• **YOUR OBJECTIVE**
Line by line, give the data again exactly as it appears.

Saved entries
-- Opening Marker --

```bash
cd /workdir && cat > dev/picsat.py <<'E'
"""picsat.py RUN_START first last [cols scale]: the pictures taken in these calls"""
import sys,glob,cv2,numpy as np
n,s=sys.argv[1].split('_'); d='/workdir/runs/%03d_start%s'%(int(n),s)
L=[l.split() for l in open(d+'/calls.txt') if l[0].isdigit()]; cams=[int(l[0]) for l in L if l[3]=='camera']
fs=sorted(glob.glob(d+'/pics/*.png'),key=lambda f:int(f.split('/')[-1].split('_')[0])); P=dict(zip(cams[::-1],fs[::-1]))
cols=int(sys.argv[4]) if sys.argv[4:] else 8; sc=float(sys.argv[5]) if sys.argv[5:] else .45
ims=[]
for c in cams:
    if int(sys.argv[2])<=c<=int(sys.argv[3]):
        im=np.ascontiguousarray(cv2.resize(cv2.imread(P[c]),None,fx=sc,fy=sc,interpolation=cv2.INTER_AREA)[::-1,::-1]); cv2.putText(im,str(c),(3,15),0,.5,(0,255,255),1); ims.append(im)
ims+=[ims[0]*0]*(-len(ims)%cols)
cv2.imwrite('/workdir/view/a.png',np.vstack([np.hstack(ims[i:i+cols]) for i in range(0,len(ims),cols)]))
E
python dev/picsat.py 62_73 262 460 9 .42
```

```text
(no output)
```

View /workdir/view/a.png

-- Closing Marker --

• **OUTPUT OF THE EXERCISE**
```bash
cd /workdir && cat > dev/picsat.py <<'E'
"""picsat.py RUN_START first last [cols scale]: the pictures taken in these calls"""
import sys,glob,cv2,numpy as np
n,s=sys.argv[1].split('_'); d='/workdir/runs/%03d_start%s'%(int(n),s)
L=[l.split() for l in open(d+'/calls.txt') if l[0].isdigit()]; cams=[int(l[0]) for l in L if l[3]=='camera']
fs=sorted(glob.glob(d+'/pics/*.png'),key=lambda f:int(f.split('/')[-1].split('_')[0])); P=dict(zip(cams[::-1],fs[::-1]))
cols=int(sys.argv[4]) if sys.argv[4:] else 8; sc=float(sys.argv[5]) if sys.argv[5:] else .45
ims=[]
for c in cams:
    if int(sys.argv[2])<=c<=int(sys.argv[3]):
        im=np.ascontiguousarray(cv2.resize(cv2.imread(P[c]),None,fx=sc,fy=sc,interpolation=cv2.INTER_AREA)[::-1,::-1]); cv2.putText(im,str(c),(3,15),0,.5,(0,255,255),1); ims.append(im)
ims+=[ims[0]*0]*(-len(ims)%cols)
cv2.imwrite('/workdir/view/a.png',np.vstack([np.hstack(ims[i:i+cols]) for i in range(0,len(ims),cols)]))
E
python dev/picsat.py 62_73 262 460 9 .42
```

```text
(no output)
```

View /workdir/view/a.png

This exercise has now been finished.